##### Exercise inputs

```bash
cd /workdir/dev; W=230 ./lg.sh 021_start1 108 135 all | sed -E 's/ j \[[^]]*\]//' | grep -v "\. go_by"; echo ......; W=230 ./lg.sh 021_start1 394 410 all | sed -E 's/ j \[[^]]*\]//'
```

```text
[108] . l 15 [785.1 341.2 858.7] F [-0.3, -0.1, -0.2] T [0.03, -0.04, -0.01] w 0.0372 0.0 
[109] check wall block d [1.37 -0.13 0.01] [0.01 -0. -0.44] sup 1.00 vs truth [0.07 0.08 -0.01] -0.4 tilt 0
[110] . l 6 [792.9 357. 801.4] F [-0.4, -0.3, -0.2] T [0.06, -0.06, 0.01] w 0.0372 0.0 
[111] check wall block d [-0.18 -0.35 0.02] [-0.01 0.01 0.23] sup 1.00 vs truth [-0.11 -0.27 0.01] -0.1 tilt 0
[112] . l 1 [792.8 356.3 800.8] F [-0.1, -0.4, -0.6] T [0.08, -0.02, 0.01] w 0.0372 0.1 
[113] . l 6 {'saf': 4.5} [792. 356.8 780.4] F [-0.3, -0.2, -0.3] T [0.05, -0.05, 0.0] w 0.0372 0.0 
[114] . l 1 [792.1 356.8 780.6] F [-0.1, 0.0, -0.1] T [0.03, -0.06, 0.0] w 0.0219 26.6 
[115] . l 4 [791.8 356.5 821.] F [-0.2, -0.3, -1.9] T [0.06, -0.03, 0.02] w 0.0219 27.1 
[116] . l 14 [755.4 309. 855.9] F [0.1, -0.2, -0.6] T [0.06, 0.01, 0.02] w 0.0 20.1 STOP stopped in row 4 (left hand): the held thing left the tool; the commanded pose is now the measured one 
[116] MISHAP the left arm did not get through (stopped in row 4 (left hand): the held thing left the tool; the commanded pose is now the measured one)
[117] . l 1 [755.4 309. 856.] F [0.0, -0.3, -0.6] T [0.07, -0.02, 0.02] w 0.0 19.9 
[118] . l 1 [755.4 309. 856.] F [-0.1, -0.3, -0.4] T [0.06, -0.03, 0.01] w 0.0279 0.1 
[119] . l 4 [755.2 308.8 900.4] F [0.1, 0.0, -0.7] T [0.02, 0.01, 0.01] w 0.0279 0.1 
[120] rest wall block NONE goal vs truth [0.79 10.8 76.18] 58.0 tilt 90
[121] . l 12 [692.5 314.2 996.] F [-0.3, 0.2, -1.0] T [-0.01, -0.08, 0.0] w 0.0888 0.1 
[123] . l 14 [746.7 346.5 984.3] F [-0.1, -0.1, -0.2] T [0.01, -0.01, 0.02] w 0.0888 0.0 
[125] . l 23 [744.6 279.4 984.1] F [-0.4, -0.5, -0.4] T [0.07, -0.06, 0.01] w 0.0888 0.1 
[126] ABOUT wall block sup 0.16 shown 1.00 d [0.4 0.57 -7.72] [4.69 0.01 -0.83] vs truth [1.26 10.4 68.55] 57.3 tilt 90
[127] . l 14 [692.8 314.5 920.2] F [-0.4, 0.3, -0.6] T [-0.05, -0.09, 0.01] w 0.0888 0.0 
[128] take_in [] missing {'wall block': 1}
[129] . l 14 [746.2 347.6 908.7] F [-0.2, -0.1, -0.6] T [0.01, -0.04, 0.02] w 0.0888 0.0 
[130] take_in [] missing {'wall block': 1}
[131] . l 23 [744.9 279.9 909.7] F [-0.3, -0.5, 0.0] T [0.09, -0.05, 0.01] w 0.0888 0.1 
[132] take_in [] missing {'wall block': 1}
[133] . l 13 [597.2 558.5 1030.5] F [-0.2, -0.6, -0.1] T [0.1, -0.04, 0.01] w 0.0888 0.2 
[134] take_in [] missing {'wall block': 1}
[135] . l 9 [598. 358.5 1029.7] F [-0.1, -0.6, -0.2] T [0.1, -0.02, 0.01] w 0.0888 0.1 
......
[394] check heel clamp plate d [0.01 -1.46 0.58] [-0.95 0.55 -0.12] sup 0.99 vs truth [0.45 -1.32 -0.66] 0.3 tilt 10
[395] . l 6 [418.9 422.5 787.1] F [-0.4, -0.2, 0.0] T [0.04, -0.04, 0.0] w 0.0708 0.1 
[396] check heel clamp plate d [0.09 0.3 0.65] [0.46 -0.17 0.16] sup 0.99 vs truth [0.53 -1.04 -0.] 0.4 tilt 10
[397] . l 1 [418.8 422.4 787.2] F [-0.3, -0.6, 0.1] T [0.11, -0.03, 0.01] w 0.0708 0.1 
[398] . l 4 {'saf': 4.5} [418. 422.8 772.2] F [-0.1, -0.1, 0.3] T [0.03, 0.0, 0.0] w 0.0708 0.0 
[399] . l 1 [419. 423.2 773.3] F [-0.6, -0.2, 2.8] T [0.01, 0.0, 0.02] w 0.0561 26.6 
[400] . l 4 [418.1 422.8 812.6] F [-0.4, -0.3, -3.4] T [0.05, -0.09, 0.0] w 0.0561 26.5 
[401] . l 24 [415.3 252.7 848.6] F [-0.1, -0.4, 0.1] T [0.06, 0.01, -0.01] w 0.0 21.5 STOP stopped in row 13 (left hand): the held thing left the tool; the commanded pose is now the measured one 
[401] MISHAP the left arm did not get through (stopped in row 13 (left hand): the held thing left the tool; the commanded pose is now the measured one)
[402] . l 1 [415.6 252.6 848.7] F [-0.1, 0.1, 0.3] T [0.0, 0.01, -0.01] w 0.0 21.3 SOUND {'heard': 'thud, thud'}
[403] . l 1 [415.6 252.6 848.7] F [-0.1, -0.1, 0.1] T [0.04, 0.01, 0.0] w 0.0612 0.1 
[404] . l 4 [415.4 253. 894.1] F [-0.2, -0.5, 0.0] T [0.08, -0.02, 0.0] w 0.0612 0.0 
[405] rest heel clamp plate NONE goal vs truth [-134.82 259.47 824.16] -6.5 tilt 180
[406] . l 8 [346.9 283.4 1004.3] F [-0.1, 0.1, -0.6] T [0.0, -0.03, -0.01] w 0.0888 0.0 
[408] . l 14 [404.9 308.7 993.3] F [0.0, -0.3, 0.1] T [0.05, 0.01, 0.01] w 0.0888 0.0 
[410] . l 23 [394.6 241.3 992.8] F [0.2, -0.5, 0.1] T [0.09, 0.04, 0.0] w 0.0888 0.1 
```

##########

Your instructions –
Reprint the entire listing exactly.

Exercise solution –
```bash
cd /workdir/dev; W=230 ./lg.sh 021_start1 108 135 all | sed -E 's/ j \[[^]]*\]//' | grep -v "\. go_by"; echo ......; W=230 ./lg.sh 021_start1 394 410 all | sed -E 's/ j \[[^]]*\]//'
```

```text
[108] . l 15 [785.1 341.2 858.7] F [-0.3, -0.1, -0.2] T [0.03, -0.04, -0.01] w 0.0372 0.0 
[109] check wall block d [1.37 -0.13 0.01] [0.01 -0. -0.44] sup 1.00 vs truth [0.07 0.08 -0.01] -0.4 tilt 0
[110] . l 6 [792.9 357. 801.4] F [-0.4, -0.3, -0.2] T [0.06, -0.06, 0.01] w 0.0372 0.0 
[111] check wall block d [-0.18 -0.35 0.02] [-0.01 0.01 0.23] sup 1.00 vs truth [-0.11 -0.27 0.01] -0.1 tilt 0
[112] . l 1 [792.8 356.3 800.8] F [-0.1, -0.4, -0.6] T [0.08, -0.02, 0.01] w 0.0372 0.1 
[113] . l 6 {'saf': 4.5} [792. 356.8 780.4] F [-0.3, -0.2, -0.3] T [0.05, -0.05, 0.0] w 0.0372 0.0 
[114] . l 1 [792.1 356.8 780.6] F [-0.1, 0.0, -0.1] T [0.03, -0.06, 0.0] w 0.0219 26.6 
[115] . l 4 [791.8 356.5 821.] F [-0.2, -0.3, -1.9] T [0.06, -0.03, 0.02] w 0.0219 27.1 
[116] . l 14 [755.4 309. 855.9] F [0.1, -0.2, -0.6] T [0.06, 0.01, 0.02] w 0.0 20.1 STOP stopped in row 4 (left hand): the held thing left the tool; the commanded pose is now the measured one 
[116] MISHAP the left arm did not get through (stopped in row 4 (left hand): the held thing left the tool; the commanded pose is now the measured one)
[117] . l 1 [755.4 309. 856.] F [0.0, -0.3, -0.6] T [0.07, -0.02, 0.02] w 0.0 19.9 
[118] . l 1 [755.4 309. 856.] F [-0.1, -0.3, -0.4] T [0.06, -0.03, 0.01] w 0.0279 0.1 
[119] . l 4 [755.2 308.8 900.4] F [0.1, 0.0, -0.7] T [0.02, 0.01, 0.01] w 0.0279 0.1 
[120] rest wall block NONE goal vs truth [0.79 10.8 76.18] 58.0 tilt 90
[121] . l 12 [692.5 314.2 996.] F [-0.3, 0.2, -1.0] T [-0.01, -0.08, 0.0] w 0.0888 0.1 
[123] . l 14 [746.7 346.5 984.3] F [-0.1, -0.1, -0.2] T [0.01, -0.01, 0.02] w 0.0888 0.0 
[125] . l 23 [744.6 279.4 984.1] F [-0.4, -0.5, -0.4] T [0.07, -0.06, 0.01] w 0.0888 0.1 
[126] ABOUT wall block sup 0.16 shown 1.00 d [0.4 0.57 -7.72] [4.69 0.01 -0.83] vs truth [1.26 10.4 68.55] 57.3 tilt 90
[127] . l 14 [692.8 314.5 920.2] F [-0.4, 0.3, -0.6] T [-0.05, -0.09, 0.01] w 0.0888 0.0 
[128] take_in [] missing {'wall block': 1}
[129] . l 14 [746.2 347.6 908.7] F [-0.2, -0.1, -0.6] T [0.01, -0.04, 0.02] w 0.0888 0.0 
[130] take_in [] missing {'wall block': 1}
[131] . l 23 [744.9 279.9 909.7] F [-0.3, -0.5, 0.0] T [0.09, -0.05, 0.01] w 0.0888 0.1 
[132] take_in [] missing {'wall block': 1}
[133] . l 13 [597.2 558.5 1030.5] F [-0.2, -0.6, -0.1] T [0.1, -0.04, 0.01] w 0.0888 0.2 
[134] take_in [] missing {'wall block': 1}
[135] . l 9 [598. 358.5 1029.7] F [-0.1, -0.6, -0.2] T [0.1, -0.02, 0.01] w 0.0888 0.1 
......
[394] check heel clamp plate d [0.01 -1.46 0.58] [-0.95 0.55 -0.12] sup 0.99 vs truth [0.45 -1.32 -0.66] 0.3 tilt 10
[395] . l 6 [418.9 422.5 787.1] F [-0.4, -0.2, 0.0] T [0.04, -0.04, 0.0] w 0.0708 0.1 
[396] check heel clamp plate d [0.09 0.3 0.65] [0.46 -0.17 0.16] sup 0.99 vs truth [0.53 -1.04 -0.] 0.4 tilt 10
[397] . l 1 [418.8 422.4 787.2] F [-0.3, -0.6, 0.1] T [0.11, -0.03, 0.01] w 0.0708 0.1 
[398] . l 4 {'saf': 4.5} [418. 422.8 772.2] F [-0.1, -0.1, 0.3] T [0.03, 0.0, 0.0] w 0.0708 0.0 
[399] . l 1 [419. 423.2 773.3] F [-0.6, -0.2, 2.8] T [0.01, 0.0, 0.02] w 0.0561 26.6 
[400] . l 4 [418.1 422.8 812.6] F [-0.4, -0.3, -3.4] T [0.05, -0.09, 0.0] w 0.0561 26.5 
[401] . l 24 [415.3 252.7 848.6] F [-0.1, -0.4, 0.1] T [0.06, 0.01, -0.01] w 0.0 21.5 STOP stopped in row 13 (left hand): the held thing left the tool; the commanded pose is now the measured one 
[401] MISHAP the left arm did not get through (stopped in row 13 (left hand): the held thing left the tool; the commanded pose is now the measured one)
[402] . l 1 [415.6 252.6 848.7] F [-0.1, 0.1, 0.3] T [0.0, 0.01, -0.01] w 0.0 21.3 SOUND {'heard': 'thud, thud'}
[403] . l 1 [415.6 252.6 848.7] F [-0.1, -0.1, 0.1] T [0.04, 0.01, 0.0] w 0.0612 0.1 
[404] . l 4 [415.4 253. 894.1] F [-0.2, -0.5, 0.0] T [0.08, -0.02, 0.0] w 0.0612 0.0 
[405] rest heel clamp plate NONE goal vs truth [-134.82 259.47 824.16] -6.5 tilt 180
[406] . l 8 [346.9 283.4 1004.3] F [-0.1, 0.1, -0.6] T [0.0, -0.03, -0.01] w 0.0888 0.0 
[408] . l 14 [404.9 308.7 993.3] F [0.0, -0.3, 0.1] T [0.05, 0.01, 0.01] w 0.0888 0.0 
[410] . l 23 [394.6 241.3 992.8] F [0.2, -0.5, 0.1] T [0.09, 0.04, 0.0] w 0.0888 0.1 
```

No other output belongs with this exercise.